On a Saturday morning in December 1973, a section of New York's West Side Highway collapsed under the weight of a truck full of asphalt. The road was closed, seemingly for good, and the 80,000 cars that traveled it each day had to find a new way to their destinations. It ought to have produced traffic chaos, but it didn't. The cars simply vanished. It was a moment of revelation: the highway had induced the demand for car travel. It was a classic case of "build it and they will come," but for the first time the opposite had been shown to be true: knock it down and they will go away. Samuel I. Schwartz was inspired by the lesson. He started to reimagine cities, most of all his beloved New York, freed from their obligation to cars.
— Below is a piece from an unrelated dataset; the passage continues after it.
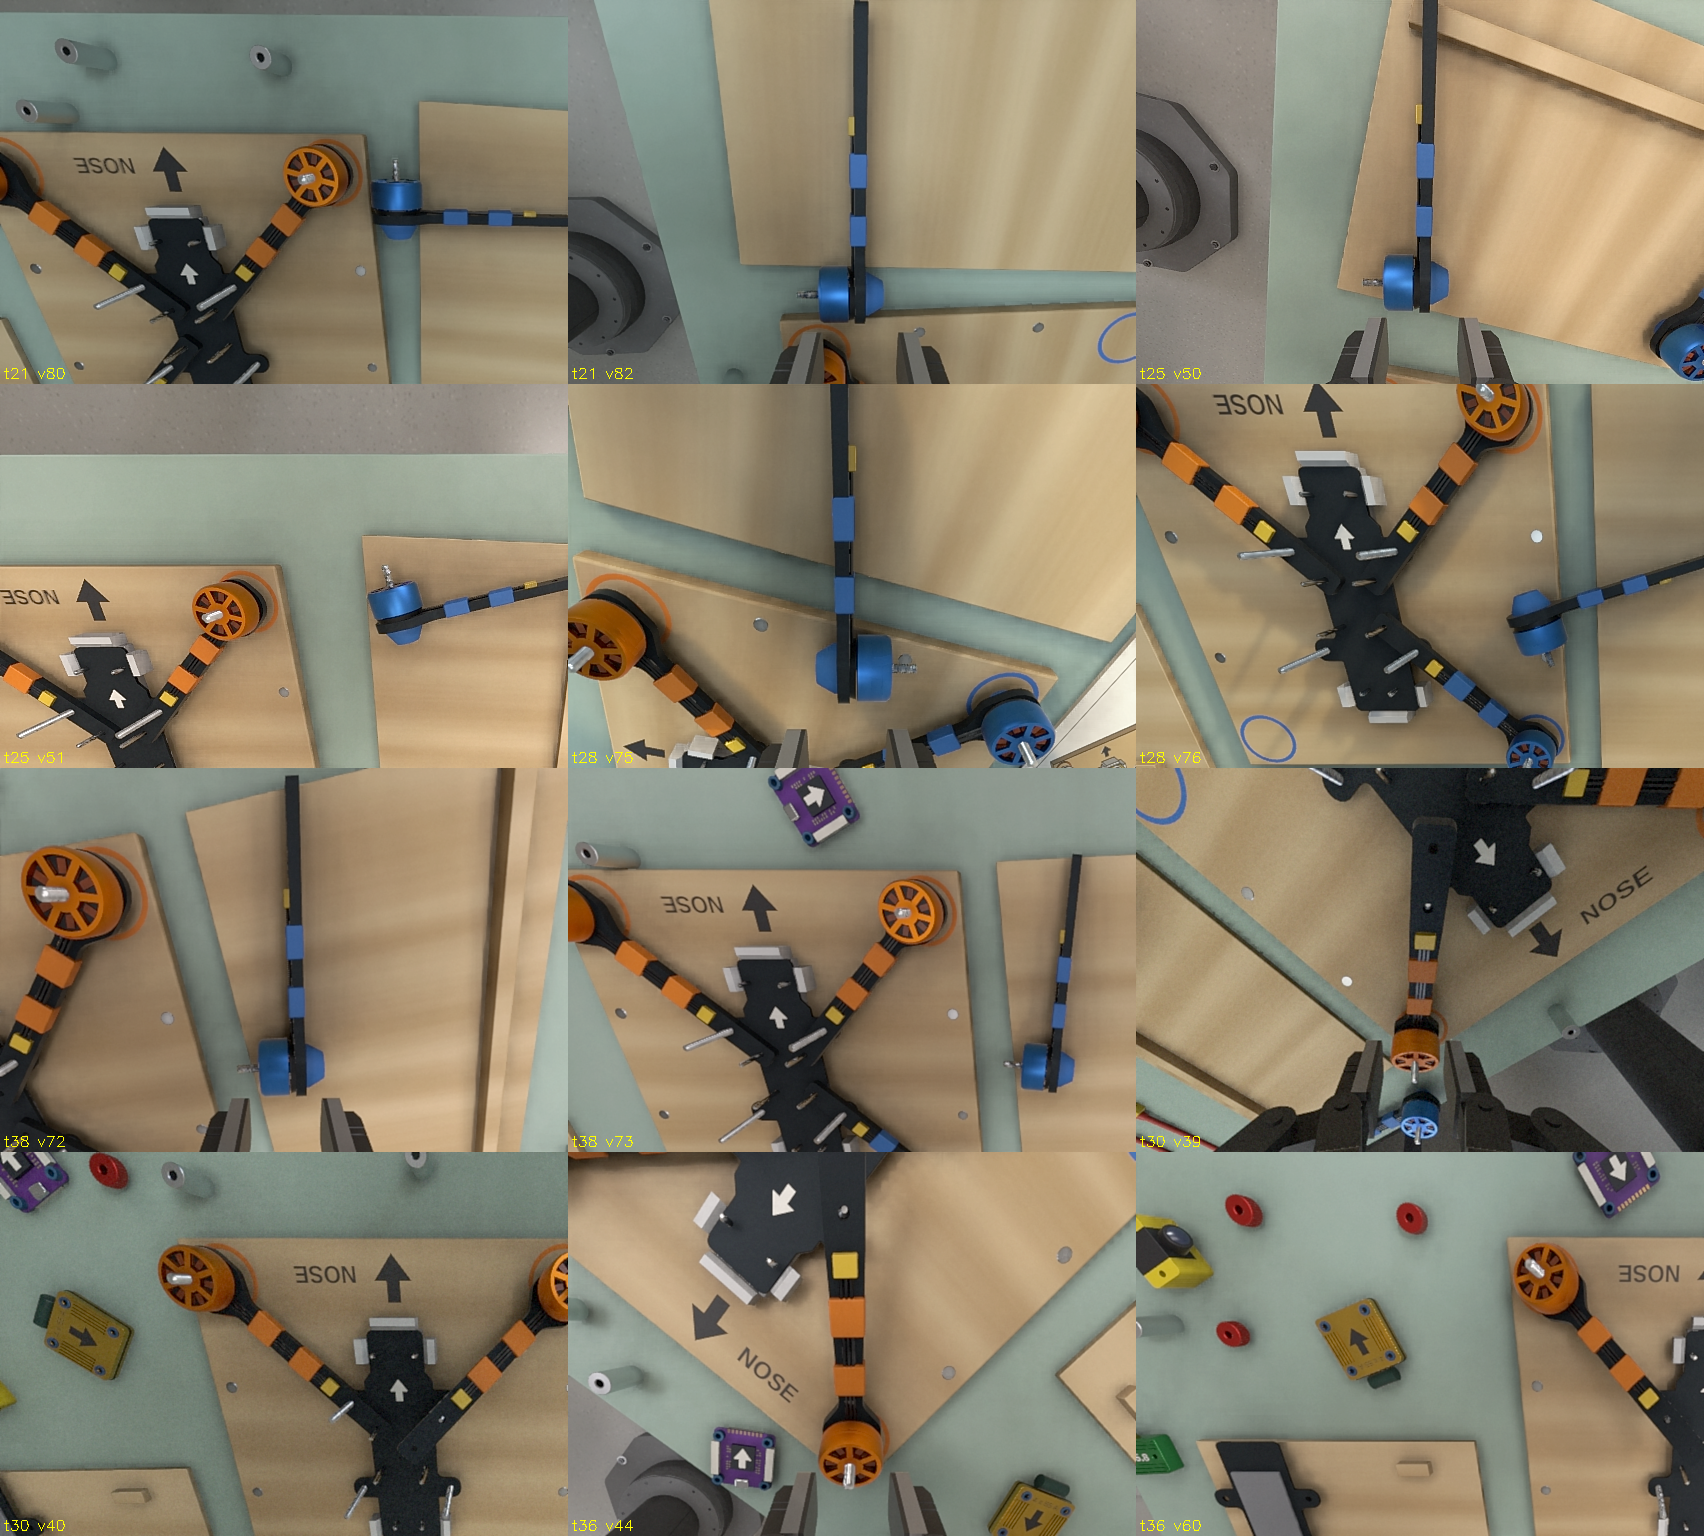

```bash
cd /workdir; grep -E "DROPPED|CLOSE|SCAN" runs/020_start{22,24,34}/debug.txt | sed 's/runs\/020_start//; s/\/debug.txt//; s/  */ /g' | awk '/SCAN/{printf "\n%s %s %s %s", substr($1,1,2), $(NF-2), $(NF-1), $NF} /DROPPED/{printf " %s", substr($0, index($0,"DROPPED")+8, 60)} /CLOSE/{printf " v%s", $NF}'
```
Eventually, he found, he was not alone. Since the turn of the twenty-first century, a surreptitious revolution has taken place: every year Americans are driving fewer miles. And the generation named for this new century -- the Millennials -- are driving least of all. Not because they can't afford to; they don't want to. They have better ideas for how to use their streets. An urban transformation is underway, and smart streets are at the heart of it. They will boost property prices and personal fitness, roll back years of congestion and smog, and offer a transformative experience of American urban life. From San Francisco to Salt Lake, Charleston to Houston, the American city is becoming a better and better place to be. Schwartz's Street Smart is a dazzling and affectionate history of the struggle for control of American cities, and an inspiring off-road map to a more vibrant, active, and vigorous urban future.